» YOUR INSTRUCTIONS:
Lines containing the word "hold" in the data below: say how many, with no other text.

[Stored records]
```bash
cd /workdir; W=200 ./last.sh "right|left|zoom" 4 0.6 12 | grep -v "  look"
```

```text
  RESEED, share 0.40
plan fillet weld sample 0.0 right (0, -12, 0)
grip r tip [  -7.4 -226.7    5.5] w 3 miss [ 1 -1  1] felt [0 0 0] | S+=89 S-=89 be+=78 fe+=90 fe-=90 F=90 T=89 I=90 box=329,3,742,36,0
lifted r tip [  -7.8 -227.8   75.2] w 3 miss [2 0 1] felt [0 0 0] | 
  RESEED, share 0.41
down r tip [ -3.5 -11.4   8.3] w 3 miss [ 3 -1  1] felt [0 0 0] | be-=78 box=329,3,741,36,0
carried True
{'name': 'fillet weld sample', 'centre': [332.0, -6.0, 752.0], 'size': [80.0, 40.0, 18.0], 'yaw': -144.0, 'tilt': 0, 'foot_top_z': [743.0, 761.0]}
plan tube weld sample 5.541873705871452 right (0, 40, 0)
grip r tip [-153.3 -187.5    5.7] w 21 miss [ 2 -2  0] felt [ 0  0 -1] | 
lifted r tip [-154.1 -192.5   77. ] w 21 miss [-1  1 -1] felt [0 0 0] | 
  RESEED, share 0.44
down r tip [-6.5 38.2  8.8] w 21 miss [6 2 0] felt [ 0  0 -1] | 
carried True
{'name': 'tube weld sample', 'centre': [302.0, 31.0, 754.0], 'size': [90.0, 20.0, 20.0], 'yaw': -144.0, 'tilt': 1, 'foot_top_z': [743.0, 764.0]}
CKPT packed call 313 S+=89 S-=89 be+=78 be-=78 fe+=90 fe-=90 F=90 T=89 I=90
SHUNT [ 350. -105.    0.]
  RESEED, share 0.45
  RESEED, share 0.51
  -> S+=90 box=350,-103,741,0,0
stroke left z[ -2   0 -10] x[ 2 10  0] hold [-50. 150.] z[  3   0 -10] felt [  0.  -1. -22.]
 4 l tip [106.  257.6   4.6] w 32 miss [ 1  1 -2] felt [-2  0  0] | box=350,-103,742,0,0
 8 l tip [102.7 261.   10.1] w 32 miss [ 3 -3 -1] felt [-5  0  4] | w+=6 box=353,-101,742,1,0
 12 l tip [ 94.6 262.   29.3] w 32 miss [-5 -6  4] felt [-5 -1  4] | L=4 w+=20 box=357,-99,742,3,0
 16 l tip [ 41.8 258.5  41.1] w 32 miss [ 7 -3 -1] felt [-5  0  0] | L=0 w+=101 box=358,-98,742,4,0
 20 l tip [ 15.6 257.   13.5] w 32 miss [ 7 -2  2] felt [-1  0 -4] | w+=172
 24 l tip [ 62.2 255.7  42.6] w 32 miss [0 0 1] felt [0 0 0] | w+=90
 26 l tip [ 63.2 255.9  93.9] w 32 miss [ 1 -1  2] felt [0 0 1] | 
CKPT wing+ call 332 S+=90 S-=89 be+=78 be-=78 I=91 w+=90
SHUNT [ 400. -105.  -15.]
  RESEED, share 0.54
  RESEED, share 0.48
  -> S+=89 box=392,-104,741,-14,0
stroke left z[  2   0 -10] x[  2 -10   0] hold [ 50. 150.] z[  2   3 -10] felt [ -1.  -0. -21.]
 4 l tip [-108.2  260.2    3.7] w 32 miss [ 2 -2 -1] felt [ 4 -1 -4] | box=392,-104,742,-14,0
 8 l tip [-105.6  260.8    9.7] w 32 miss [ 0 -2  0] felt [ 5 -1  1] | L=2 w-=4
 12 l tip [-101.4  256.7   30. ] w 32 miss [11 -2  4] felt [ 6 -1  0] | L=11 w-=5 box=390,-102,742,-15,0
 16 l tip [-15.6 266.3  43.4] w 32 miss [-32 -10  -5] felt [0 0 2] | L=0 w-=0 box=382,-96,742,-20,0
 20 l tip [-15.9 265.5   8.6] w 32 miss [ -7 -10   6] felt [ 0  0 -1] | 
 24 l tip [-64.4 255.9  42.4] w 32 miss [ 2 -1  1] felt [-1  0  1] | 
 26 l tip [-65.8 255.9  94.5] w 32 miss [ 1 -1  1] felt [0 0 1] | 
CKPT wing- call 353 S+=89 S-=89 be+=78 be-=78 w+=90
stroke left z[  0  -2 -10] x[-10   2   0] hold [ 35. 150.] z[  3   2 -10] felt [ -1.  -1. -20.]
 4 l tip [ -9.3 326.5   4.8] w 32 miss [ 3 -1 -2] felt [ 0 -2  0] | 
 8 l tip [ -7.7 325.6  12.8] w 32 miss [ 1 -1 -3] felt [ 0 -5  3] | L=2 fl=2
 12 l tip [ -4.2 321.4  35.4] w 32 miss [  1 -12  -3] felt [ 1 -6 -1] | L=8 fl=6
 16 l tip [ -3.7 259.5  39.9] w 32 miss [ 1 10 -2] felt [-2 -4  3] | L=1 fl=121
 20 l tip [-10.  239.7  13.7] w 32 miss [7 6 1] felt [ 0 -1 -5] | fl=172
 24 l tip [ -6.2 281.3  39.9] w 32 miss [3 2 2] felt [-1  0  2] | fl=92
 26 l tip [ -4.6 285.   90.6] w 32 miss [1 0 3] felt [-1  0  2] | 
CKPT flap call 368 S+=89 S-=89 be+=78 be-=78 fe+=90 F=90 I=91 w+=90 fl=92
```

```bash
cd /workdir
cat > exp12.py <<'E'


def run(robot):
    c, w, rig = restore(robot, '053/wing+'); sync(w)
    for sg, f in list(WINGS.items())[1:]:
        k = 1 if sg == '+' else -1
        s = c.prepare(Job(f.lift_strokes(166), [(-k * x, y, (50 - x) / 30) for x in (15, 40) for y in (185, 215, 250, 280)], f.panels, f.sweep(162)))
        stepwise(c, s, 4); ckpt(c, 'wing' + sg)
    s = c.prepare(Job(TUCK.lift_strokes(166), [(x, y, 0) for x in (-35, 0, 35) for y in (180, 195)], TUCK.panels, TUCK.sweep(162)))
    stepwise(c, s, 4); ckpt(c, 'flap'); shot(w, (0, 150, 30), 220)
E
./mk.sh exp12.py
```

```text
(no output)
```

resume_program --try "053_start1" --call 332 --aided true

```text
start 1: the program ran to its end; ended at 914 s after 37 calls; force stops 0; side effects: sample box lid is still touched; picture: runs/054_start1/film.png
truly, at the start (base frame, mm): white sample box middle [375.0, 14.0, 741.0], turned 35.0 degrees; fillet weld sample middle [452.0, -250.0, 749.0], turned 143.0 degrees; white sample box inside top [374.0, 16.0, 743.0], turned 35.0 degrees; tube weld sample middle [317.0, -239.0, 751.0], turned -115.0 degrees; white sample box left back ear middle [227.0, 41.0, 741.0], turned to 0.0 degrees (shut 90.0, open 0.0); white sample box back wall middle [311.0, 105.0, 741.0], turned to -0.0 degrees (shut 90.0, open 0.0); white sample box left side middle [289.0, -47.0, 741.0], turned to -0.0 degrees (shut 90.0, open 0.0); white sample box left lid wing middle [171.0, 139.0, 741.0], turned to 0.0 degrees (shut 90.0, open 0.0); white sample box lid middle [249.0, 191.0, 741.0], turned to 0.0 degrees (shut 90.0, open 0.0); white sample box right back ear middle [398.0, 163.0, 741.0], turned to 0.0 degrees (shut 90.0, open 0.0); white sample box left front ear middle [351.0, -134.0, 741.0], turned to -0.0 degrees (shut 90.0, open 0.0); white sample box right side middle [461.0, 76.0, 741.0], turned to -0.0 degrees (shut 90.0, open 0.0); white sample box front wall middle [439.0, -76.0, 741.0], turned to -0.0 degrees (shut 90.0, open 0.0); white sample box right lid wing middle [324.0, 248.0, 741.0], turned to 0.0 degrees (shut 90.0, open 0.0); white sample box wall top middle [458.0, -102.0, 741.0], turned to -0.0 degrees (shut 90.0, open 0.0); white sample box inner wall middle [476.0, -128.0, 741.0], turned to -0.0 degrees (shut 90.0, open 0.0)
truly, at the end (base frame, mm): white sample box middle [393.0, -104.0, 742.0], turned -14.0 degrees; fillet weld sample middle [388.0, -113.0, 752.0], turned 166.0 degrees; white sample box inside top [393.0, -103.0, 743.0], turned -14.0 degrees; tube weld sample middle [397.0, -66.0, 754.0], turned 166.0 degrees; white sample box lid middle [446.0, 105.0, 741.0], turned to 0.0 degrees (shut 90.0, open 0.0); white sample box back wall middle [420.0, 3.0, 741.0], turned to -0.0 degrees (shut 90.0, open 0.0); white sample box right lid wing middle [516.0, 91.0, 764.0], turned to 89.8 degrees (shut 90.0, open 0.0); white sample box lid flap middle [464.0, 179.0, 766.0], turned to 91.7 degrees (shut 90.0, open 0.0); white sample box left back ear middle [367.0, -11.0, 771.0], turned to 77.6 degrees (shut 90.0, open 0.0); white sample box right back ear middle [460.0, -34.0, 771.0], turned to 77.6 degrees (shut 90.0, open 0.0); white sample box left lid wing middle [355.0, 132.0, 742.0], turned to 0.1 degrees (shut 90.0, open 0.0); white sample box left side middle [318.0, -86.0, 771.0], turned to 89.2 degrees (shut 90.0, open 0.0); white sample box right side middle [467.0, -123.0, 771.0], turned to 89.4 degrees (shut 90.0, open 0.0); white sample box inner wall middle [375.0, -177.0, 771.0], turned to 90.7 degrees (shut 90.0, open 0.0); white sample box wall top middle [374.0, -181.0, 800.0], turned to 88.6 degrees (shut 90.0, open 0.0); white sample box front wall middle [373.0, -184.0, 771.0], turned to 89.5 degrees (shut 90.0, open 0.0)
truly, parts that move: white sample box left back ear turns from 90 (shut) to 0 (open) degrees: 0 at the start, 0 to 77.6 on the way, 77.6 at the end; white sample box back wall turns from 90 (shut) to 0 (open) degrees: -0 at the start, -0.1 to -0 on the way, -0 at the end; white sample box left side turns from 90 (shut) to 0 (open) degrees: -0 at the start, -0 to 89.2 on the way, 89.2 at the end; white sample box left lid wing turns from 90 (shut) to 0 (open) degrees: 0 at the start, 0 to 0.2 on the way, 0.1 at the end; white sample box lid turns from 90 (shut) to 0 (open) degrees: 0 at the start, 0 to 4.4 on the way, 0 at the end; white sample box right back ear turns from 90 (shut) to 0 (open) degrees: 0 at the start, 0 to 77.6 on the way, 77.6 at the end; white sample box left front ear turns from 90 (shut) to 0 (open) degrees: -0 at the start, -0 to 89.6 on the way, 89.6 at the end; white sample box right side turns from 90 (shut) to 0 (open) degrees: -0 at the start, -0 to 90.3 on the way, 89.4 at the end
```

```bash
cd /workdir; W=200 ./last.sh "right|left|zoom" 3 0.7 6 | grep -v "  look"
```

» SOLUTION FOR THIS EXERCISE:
3